This is where the supervisory systems come into play. Roughly the role of these systems is to ensure the execution systems play nicely together. These systems are developed not with the responsibility for a certain area, but to solve a certain problem. We currently have supervisory systems such as:
- A ‘releasing’ service, responsible for deciding what area’s a crate needs to visit, in what sequence and which crate should be picked first.
- A routing service, responsible for finding the best path for a crate when it needs to go from module A to module B, instructing all modules the crate needs to travel through, to send that crate to a specific exit of that module.
- An empties management service, responsible for (fairly) distributing empty crates among execution systems that need them, such as picking systems.
Communication
These supervisory systems work much closer together than the execution systems.
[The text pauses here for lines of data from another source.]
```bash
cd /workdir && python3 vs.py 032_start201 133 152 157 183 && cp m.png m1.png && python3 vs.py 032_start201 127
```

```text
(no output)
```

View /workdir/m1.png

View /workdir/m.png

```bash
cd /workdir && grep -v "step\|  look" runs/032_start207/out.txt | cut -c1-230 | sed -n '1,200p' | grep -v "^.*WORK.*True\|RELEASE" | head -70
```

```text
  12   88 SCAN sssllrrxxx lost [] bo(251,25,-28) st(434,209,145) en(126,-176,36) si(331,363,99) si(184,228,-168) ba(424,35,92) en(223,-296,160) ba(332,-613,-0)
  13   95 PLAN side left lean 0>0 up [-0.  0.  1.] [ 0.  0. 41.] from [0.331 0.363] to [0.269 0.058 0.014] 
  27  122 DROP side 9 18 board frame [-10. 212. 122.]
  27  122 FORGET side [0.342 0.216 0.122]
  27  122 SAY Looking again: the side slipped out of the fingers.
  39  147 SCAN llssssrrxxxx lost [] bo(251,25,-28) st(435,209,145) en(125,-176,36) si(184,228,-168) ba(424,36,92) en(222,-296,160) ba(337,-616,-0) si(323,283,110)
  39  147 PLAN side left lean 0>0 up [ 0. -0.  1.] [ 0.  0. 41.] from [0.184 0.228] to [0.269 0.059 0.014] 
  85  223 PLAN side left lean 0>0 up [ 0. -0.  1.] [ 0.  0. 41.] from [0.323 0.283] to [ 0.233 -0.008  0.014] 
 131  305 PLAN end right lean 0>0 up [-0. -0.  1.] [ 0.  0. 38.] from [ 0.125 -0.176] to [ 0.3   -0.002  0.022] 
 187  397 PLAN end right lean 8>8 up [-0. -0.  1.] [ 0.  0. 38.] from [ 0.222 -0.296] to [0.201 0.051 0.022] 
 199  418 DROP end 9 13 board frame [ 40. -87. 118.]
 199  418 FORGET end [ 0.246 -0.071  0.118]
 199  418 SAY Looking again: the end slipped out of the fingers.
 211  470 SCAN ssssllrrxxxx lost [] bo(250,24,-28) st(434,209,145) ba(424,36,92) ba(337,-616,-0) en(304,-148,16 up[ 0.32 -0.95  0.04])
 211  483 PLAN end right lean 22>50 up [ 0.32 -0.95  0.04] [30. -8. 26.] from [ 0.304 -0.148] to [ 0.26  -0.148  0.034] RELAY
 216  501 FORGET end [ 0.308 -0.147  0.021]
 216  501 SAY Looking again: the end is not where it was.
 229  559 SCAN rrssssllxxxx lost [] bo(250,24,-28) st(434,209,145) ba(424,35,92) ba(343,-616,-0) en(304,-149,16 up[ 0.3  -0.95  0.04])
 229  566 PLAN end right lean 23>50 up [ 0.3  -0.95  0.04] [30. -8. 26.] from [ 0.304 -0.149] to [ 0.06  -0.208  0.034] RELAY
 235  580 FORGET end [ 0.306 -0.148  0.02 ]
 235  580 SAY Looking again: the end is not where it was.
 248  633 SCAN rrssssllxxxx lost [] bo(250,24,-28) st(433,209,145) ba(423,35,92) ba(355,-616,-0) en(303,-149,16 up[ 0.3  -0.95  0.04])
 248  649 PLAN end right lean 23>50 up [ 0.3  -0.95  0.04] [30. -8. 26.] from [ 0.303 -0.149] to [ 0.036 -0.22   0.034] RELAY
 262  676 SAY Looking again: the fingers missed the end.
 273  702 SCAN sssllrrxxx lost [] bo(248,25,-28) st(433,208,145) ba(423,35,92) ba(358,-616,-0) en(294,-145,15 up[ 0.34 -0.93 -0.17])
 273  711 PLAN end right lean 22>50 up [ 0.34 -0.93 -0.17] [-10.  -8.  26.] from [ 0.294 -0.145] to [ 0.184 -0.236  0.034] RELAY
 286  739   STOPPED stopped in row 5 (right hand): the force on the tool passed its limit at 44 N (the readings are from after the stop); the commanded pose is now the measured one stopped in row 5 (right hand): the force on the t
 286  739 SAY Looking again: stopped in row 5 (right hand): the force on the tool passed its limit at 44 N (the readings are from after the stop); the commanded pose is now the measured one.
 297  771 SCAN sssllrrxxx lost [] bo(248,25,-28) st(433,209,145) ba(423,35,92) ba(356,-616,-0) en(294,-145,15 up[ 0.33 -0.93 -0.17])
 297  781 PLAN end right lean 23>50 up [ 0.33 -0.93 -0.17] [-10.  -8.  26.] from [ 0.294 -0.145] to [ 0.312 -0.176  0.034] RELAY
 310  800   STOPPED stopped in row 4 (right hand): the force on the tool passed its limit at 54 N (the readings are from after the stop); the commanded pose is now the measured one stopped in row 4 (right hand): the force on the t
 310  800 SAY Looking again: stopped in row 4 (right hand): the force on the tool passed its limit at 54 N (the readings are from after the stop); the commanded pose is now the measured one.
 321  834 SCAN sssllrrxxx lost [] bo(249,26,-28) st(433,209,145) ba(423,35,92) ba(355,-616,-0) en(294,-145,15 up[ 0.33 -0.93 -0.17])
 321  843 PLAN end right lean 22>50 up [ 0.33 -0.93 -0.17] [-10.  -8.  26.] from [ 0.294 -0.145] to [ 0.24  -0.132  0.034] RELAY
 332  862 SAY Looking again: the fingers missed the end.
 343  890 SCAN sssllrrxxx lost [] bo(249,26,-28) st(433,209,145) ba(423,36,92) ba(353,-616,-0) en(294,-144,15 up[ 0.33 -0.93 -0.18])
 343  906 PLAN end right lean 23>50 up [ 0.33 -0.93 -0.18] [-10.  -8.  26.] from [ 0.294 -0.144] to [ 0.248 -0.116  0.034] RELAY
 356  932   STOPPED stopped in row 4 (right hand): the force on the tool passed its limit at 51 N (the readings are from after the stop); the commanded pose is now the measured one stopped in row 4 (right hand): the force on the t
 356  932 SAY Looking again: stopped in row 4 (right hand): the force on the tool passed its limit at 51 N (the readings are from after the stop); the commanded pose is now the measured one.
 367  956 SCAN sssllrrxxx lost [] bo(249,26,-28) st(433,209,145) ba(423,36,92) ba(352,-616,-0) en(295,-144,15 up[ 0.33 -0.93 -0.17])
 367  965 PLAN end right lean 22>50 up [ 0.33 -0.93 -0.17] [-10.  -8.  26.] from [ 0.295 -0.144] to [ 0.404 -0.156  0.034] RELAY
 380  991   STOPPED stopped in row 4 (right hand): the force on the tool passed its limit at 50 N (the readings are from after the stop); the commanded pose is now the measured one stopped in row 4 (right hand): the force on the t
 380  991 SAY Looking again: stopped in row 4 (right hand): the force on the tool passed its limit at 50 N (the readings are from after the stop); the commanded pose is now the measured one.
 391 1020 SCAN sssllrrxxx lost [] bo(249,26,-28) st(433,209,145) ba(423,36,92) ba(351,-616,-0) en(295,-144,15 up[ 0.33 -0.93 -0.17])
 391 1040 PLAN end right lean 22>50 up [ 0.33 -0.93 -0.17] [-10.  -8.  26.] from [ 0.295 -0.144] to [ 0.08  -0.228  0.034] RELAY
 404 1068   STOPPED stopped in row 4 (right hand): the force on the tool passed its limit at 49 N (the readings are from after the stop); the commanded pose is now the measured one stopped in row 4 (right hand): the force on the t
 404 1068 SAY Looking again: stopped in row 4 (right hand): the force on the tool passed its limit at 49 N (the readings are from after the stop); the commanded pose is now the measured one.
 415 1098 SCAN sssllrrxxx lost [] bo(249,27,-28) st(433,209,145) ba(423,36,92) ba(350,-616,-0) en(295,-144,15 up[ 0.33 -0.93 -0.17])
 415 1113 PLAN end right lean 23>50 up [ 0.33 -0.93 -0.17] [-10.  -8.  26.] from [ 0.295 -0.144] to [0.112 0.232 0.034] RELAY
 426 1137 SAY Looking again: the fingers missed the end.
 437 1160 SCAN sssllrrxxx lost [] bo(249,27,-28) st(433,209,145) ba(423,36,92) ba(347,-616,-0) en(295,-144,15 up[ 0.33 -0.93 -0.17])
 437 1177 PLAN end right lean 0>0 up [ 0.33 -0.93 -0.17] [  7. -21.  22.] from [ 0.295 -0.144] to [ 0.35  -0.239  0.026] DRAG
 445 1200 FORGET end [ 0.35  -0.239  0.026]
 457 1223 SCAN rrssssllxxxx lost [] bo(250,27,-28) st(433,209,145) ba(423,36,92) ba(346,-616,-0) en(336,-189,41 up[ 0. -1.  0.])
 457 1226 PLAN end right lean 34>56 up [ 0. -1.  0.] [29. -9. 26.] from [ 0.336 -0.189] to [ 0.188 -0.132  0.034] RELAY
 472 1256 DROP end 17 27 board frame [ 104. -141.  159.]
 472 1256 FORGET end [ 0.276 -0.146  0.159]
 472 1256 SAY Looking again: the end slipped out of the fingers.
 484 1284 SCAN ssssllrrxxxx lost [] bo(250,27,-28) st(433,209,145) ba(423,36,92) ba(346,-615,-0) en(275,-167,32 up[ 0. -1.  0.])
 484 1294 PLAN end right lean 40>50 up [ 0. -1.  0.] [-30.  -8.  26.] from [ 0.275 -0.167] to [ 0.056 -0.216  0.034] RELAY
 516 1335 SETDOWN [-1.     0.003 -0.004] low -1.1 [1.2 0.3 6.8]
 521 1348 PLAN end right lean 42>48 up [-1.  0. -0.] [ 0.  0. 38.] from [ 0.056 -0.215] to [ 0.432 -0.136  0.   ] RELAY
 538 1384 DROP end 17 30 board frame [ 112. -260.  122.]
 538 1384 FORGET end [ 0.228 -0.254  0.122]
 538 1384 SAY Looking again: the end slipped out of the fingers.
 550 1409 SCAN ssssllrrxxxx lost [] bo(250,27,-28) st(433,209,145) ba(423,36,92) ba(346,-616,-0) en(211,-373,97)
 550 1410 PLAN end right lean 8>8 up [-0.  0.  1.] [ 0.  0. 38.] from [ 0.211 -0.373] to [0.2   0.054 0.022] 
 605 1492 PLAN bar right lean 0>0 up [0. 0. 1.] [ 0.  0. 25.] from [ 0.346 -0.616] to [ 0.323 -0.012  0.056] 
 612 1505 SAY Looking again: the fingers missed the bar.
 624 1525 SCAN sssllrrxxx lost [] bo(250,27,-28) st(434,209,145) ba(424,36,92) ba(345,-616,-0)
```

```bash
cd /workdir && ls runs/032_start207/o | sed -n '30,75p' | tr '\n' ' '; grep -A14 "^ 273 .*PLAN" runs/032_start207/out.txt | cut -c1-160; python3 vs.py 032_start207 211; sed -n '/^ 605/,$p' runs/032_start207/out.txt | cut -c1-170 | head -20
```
For example, the releasing service may decide that a crate needs to now go from a zone pick area to the dispatching area, which triggers routing to then find the best path to take. Therefore, we currently adhere to the following communication principles:
- Systems from the execution layer communicate with the supervisory layer and vice versa. This is the main form of communication and consists mostly of instructions given by the supervisory layer and reporting on progress by the execution layer.
- Systems from the supervisory layer can communicate with each other. We don’t put many restrictions on this type of communication, as we’re still finding out what good boundaries are within this layer.
- Systems from the execution layer can not communicate with each other.
We are very strict on the last point. For example, the zone-pick system does not know that its exit connects to a loop, it just knows that it is the exit. When a crate needs to leave, our routing service instructs the zone-pick system to bring it to the exit, and only the routing service knows that that exit actually connects to a loop and instructs the loop that a crate will arrive at one of its entrances at some point in the future.
New warehouse = new architecture
Back to 2024. We just completed development of our second automated warehouse and trialled this idea of a modular architecture. It did its first orders in March 2024 and officially opened in May. We proved that we could operate a warehouse in this new architecture and a new automated warehouse in Oberhausen is expected to launch in 2025. This warehouse is our biggest site to date and, inspired by the success of our second automated warehouse, we wanted to continue our modularisation journey.
However, this was a very different beast than the warehouse where we experimented with modularisation. Our trial looked a bit like my example above and we really learned a lot there, but there were a lot of new challenges with the warehouse in Oberhausen:
- There are about 2.5x as many execution systems, and a lot more connections between them.
- All these connections mean that there are actually quite a few options when crates need to go from A to B. We built routing with the idea that it would do path optimisation, but for the warehouse in Dordrecht the reality was that there is almost always just 1 choice.
- Oberhausen has GTP picking and stores crates with stock in an ASRS. This means that, among other complexities, we also need to set up a supervisory layer for managing crates with stock. In Dordrecht, we only handle crates for customers.
On the plus side, Oberhausen is similar to our warehouse in Utrecht and the challenges above have been solved there. However, Utrecht is controlled by our monolith, so the main thing to figure out is how to solve these challenges in our modular architecture.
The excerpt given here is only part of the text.